SEANCE DU 21 FEVRIER 2002


Je vais mettre aux voix l'article unique du projet de loi.
Mme Maryse Bergé-Lavigne. Je demande la parole pour explication de vote.
M. le président. La parole est à Mme Bergé-Lavigne.
Mme Maryse Bergé-Lavigne. Monsieur le ministre, dès 1997, vous l'avez rappelé, le Gouvernement et sa majorité ont voulu initier une nouvelle politique des transports qui, tout en accompagnant la croissance économique, tout en répondant aux besoins de mobilité, rende les transports plus sûrs et plus respectueux de l'environnement. Cet engagement s'est principalement traduit par un rééquilibrage des moyens en faveur du rail, qu'il s'agisse du transport de voyageurs ou du transport de marchandises.
Ce projet de loi, qui vise à autoriser la ratification de l'accord entre la France et l'Italie pour la réalisation d'une nouvelle ligne ferroviaire entre Lyon et Turin, illustre parfaitement ces nouvelles orientations.
La question du trafic de marchandises dans la région transalpine est devenue très préoccupante : les tonnages transportés ont été multupliés par quatre depuis 1970, et la part du marché de la route est passée de 25 % à près de 75 %.
Les conséquences, on les connaît : l'insécurité routière augmente - parfois de manière dramatique, comme le montre l'accident du tunnel du Mont-Blanc -, les atteintes à l'environnement progressent et la qualité de vie des populations locales se détériore.
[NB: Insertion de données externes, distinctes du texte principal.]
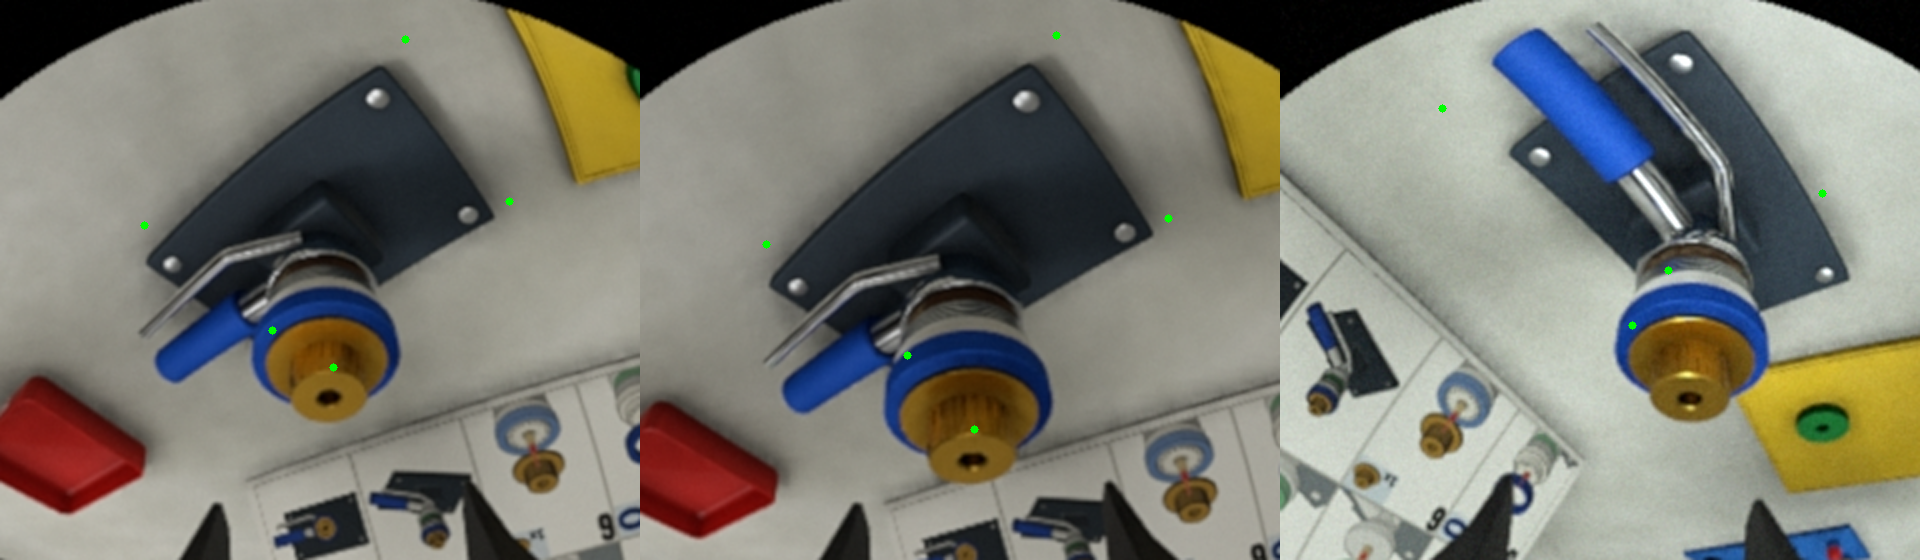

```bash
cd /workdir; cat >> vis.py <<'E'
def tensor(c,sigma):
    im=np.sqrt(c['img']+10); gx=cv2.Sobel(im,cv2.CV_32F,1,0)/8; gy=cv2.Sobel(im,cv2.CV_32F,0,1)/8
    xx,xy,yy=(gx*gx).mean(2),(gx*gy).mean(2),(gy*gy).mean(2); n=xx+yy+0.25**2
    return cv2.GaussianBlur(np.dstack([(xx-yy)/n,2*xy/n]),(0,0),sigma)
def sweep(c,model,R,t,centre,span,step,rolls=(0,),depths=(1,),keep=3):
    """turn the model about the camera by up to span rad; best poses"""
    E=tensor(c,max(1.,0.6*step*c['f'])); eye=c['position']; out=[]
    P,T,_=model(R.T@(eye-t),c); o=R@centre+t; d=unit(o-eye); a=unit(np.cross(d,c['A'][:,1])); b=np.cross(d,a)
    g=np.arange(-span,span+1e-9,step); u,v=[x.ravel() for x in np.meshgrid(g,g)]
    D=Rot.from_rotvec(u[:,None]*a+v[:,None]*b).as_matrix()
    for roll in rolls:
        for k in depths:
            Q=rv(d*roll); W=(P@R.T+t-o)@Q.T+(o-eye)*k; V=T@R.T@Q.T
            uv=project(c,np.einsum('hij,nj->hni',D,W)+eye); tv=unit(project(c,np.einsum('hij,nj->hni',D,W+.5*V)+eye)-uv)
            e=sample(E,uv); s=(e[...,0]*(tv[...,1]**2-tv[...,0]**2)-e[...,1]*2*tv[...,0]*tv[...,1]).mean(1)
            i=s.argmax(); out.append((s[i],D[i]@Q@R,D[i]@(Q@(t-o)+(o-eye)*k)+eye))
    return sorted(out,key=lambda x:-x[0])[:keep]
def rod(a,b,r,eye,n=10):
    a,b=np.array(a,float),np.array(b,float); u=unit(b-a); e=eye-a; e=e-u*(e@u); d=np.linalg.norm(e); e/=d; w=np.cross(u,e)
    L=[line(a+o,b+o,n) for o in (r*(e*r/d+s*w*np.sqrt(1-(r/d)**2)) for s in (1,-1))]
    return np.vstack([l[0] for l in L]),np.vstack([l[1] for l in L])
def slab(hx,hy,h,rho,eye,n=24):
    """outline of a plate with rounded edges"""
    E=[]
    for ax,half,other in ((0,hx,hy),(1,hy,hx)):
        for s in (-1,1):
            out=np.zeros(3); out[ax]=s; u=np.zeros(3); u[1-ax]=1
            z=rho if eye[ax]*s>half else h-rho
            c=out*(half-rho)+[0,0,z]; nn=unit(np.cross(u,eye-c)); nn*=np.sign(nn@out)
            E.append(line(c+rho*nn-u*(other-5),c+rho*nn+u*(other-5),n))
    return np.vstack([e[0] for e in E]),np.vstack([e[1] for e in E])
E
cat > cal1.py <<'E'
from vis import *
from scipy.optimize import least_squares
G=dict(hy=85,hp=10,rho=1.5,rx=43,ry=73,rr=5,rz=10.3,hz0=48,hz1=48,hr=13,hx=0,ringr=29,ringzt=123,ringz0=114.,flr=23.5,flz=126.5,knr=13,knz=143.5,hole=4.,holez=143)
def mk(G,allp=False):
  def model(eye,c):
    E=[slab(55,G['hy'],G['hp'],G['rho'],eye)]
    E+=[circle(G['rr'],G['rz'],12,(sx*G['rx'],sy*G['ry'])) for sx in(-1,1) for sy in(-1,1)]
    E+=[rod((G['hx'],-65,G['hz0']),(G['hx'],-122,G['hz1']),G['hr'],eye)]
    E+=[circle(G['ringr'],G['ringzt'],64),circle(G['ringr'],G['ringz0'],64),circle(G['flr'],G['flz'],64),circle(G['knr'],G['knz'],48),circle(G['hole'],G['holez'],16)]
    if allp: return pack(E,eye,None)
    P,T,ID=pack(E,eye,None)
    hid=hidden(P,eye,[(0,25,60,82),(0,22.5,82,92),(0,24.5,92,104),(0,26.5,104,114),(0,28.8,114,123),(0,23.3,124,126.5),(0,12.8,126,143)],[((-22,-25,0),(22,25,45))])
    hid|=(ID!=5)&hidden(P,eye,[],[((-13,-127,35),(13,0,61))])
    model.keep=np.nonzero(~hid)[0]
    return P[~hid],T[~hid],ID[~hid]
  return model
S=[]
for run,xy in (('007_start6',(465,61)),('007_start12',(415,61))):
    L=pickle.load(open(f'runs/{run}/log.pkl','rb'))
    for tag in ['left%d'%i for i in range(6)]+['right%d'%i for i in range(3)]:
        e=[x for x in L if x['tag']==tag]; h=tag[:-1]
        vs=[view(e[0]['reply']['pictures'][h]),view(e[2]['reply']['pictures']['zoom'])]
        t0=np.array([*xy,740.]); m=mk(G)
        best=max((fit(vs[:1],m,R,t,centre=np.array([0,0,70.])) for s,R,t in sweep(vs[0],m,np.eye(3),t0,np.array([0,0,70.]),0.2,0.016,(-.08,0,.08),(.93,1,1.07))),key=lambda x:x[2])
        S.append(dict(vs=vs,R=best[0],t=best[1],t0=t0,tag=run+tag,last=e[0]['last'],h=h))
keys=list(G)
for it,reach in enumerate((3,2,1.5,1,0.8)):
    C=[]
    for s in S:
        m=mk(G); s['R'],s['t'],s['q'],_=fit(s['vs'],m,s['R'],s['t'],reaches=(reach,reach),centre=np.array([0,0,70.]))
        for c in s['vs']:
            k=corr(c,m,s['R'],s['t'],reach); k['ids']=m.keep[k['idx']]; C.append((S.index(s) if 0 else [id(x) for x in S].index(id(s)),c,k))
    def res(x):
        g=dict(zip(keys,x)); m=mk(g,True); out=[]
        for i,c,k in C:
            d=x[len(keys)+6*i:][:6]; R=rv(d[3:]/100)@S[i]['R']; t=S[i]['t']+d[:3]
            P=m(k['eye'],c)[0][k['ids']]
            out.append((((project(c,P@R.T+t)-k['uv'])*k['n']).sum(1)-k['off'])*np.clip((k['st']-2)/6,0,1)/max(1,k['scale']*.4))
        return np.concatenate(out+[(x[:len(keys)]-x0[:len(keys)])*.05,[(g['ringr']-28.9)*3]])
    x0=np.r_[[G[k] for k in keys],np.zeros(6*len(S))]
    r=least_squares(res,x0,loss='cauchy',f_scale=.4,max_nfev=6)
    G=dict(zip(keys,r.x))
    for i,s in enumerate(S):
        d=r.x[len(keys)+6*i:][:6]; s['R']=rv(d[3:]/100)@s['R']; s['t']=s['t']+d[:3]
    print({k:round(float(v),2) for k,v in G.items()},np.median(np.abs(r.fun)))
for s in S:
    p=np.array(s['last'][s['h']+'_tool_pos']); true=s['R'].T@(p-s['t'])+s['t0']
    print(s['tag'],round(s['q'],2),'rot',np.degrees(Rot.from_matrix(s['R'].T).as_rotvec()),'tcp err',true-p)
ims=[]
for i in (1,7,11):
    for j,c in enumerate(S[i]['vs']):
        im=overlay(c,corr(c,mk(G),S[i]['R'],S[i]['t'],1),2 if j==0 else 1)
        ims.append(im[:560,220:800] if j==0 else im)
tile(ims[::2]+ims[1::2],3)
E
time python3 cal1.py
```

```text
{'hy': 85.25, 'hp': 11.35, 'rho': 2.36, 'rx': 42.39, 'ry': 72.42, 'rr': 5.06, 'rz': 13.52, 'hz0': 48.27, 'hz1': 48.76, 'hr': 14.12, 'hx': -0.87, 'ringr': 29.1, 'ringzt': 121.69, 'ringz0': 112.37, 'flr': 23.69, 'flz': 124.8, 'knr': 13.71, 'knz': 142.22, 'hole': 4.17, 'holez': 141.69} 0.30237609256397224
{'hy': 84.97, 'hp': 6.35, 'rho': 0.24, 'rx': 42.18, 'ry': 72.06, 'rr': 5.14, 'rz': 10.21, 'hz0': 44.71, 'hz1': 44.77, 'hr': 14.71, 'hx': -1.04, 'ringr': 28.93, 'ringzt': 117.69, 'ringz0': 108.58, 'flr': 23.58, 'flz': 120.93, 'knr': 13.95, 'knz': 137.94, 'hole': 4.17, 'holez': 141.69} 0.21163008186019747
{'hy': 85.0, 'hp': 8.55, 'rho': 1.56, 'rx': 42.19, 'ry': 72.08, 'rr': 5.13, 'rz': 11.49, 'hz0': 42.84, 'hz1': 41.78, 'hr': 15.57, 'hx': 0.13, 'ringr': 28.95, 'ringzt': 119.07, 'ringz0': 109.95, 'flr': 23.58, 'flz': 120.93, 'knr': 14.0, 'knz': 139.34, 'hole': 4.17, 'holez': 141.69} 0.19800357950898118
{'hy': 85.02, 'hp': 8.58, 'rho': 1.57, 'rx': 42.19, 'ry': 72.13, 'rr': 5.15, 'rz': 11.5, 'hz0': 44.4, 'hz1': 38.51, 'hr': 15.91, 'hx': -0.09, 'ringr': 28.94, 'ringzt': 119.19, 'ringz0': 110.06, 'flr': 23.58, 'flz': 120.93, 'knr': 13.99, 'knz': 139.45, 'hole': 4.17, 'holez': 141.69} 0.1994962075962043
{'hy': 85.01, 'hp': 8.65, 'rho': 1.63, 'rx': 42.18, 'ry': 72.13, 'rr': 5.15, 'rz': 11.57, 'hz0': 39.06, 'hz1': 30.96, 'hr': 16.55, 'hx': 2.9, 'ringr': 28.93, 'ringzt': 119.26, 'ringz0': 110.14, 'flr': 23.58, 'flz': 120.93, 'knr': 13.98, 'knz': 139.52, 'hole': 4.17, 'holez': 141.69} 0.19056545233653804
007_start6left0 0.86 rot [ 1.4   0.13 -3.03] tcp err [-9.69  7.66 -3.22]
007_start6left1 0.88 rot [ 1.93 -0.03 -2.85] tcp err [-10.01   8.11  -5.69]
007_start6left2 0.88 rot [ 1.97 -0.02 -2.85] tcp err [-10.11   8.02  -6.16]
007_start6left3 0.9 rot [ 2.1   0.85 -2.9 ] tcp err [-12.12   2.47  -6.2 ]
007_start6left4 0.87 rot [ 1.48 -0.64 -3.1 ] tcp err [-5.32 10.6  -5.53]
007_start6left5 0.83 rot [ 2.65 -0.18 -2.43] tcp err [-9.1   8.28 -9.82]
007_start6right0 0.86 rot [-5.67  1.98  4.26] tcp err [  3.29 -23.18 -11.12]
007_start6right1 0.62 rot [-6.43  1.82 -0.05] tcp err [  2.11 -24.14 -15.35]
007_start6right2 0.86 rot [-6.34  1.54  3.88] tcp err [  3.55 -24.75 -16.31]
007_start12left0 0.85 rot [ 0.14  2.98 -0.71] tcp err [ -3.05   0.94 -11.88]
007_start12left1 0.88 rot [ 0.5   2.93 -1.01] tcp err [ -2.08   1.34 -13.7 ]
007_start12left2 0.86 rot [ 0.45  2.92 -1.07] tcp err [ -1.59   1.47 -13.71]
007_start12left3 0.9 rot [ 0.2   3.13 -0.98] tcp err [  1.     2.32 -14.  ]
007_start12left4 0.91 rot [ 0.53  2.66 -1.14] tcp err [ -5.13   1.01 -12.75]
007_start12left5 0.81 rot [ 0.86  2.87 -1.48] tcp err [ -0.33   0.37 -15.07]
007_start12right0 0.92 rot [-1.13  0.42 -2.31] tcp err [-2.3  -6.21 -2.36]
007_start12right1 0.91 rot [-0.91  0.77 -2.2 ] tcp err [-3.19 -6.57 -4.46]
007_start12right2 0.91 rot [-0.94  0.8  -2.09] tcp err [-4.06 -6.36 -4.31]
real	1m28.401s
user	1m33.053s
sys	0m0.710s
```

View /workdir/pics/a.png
La réalisation de cette nouvelle liaison ferroviaire est donc très attendue. Elle est bien plus qu'une simple liaison ferroviaire : elle traduit la volonté du Gouvernement de développer durablement le fret ferroviaire, non seulement sur l'ensemble du territoire, mais également et surtout pour la traversée de zones sensibles comme le massif alpin ; elle illustre la volonté du Gouvernement de dessiner une politique des transports s'inscrivant pleinement dans un cadre européen.
La réalisation de ce tunnel de cinquante-deux kilomètres sous les Alpes, décidée le 19 janvier 2001 - j'ai bien entendu votre calendrier, monsieur le ministre -, et formalisée par l'accord signé le 29 janvier 2001 avec le Gouvernement italien, est très attendue car elle doit mettre un terme à l'hégémonie du transport routier dans cette région. L'idée est de transférer sur le rail entre 20 % et 30 % du trafic de poids lourds à l'horizon 2015, horizon lointain. Mais vous avez annoncé, monsieur le ministre, que cette échéance serait ramenée à 2012. J'espère que tout sera mis en oeuvre pour respecter ce calendrier.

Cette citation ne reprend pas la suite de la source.